Further validation supporting the use of the learning model to the behavioral outcome of the task at hand comes from the observation that the estimated values of rewarding stimuli predicted reaction-times to choices made in corresponding (experienced) trials (Fig. 2O, P). Specifically, the higher the estimated values, the faster the choices were made (R = − 0.91 and R = − 0.98 in the single and divided groups, respectively). This encouraged us to further examine the relationship between trial-by-trial estimated values and memory performance, as described below.

Memory performance is comparable on average across all groups and conditions

A surprise memory recognition test of the pictures presented during the gambling task was administered immediately after completion of the decision-making task (Fig. 1C). The proportions of hits were greater than chance (mean ± S.E. = 0.64 ± 0.14, t (74) = 8.5, p < 0.0001), and false alarm rates fell well below chance (FA: 0.23 ± 0.15, t (74) = − 15.74, p < 0.0001), with a significant difference between hit rate and false alarm rate, indicating overall intact memory (t (74) = 19.049, p < 0.0001, Fig. 3A). No difference in memory performance (measured as d-prime (d′), i.e. the normalized difference between hit-rate and false-alarm rate for each participant, see “Methods” section) was found between pairs (F (1,72) = 0.281, N.S.), between experienced versus observed trials (F (1,72) = 0.004, N.S.), nor between strategy groups (F (2,72) = 0.327, N.S., Fig. 3B), as examined by a mixed model ANOVA test. Similarly, no differences in memory strength (d′) were found between rewarded and non-rewarded trials (Fig. 3C), neither for group type across conditions (F (2,72) = 0.405, N.S.) nor for experienced versus observed trials across groups (F (1,72) = 1.68, N.S.). Confidence ratings for hit responses were much higher than subjective memory strength for misses (F (1,72) = 240.8, p < 0.0001), yet were comparable across groups (F (2,72) = 0.108, N.S.) (Fig. 3D).

Figure 3
figure 3

Memory performance by strategy groups, pairs, and trial outcome. (A) Memory performance averaged across participants and conditions was significantly higher than chance. (B) Memory strength (d′) was comparable on average across groups, conditions, and pairs. (C) Memory strength (d′) was comparable for rewarded and non-rewarded trials across groups and conditions. (D) Confidence ratings were significantly higher for hits than misses across the three groups. (E) Mean reaction times for pressing the spacebar key to reveal the trial outcome upon picture presentation in each trial. Across all three groups, RTs during experienced trials were shorter than those during observed trials. (F) The picture-RTs correlated with the estimated values of the high-reward stimuli for both single (green) and divided (blue) strategy groups, such that the higher the value associated with a given trial, the faster the response.

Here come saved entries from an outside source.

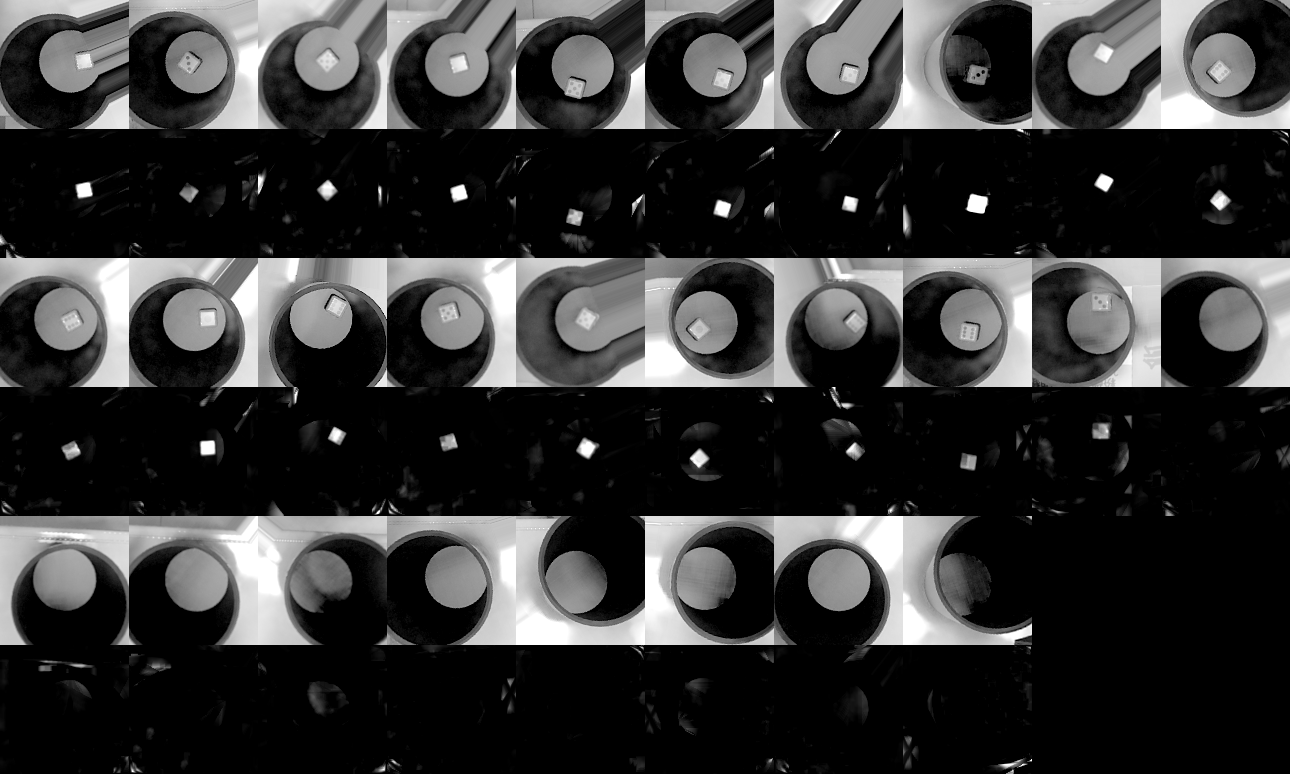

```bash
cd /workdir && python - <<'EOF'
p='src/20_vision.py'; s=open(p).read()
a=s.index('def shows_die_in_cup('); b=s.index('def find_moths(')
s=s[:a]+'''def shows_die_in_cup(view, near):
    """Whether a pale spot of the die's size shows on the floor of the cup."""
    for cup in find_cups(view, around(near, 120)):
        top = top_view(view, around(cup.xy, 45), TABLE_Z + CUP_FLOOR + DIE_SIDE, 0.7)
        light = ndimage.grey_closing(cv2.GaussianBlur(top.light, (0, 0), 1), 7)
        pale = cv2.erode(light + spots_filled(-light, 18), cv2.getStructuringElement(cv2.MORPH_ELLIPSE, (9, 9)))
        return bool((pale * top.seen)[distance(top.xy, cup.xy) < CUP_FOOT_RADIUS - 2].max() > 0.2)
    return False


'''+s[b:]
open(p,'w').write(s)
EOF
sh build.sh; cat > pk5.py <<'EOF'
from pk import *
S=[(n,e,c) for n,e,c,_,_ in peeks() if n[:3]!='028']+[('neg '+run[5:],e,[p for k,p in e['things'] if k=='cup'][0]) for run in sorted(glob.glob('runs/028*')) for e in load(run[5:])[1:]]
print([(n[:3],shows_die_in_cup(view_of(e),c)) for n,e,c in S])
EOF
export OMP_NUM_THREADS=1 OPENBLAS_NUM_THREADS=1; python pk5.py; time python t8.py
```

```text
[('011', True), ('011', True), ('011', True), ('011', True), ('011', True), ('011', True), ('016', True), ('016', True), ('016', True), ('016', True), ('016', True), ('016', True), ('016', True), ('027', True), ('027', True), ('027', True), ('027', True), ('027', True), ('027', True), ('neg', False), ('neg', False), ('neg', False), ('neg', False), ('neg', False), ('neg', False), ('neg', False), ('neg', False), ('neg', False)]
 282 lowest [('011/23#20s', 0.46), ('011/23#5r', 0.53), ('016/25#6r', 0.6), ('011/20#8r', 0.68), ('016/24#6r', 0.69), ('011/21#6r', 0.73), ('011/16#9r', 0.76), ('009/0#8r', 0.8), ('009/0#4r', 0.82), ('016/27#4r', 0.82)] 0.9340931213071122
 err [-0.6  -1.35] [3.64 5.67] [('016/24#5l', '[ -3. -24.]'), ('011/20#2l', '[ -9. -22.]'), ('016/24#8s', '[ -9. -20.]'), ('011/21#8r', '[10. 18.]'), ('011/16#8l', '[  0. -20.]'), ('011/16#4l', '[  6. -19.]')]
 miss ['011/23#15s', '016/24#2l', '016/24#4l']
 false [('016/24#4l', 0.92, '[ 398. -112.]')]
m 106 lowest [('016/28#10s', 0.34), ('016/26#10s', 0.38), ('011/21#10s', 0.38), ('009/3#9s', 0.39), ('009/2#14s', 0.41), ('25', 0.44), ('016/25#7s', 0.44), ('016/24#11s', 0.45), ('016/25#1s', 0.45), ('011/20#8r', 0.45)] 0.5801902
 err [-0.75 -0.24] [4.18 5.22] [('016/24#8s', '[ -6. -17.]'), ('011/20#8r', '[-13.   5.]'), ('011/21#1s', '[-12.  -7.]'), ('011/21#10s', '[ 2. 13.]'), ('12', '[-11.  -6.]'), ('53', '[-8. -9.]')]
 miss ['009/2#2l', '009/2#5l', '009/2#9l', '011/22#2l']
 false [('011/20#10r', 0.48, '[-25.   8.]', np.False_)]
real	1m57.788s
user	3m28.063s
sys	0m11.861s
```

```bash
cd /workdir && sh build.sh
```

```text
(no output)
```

The time frame in which the picture was presented occurred between the subjects’ choice and their key-press to present the feedback (see also Fig. 1). We therefore tested whether this time differed systematically between groups and between conditions (Fig. 3E). This examination showed that all three groups responded faster in experienced versus observed trials (F1,72 = 45.3, p < 0.0001), but the groups did not differ from one another (main effect for group—F2,72 = 2.46, N.S.). Since the subjects’ response revealed the feedback regarding the choice made at that trial, we examined whether this response time was related to trial value. Figure 3F depicts feedback response time as a function of high-reward stimulus value in experienced and observed trials. In both groups and both conditions response time was negatively correlated with trial value (single group, experienced, r = − 0.52, p < 0.01, observed, r = − 0.66, p = 0.06; divided group, r = − 0.58, p < 0.05 and r = − 0.42, N.S, for experienced and observed trials, respectively), indicating faster responses (and therefore shorter picture study times) on trials which the subjects considered more profitable.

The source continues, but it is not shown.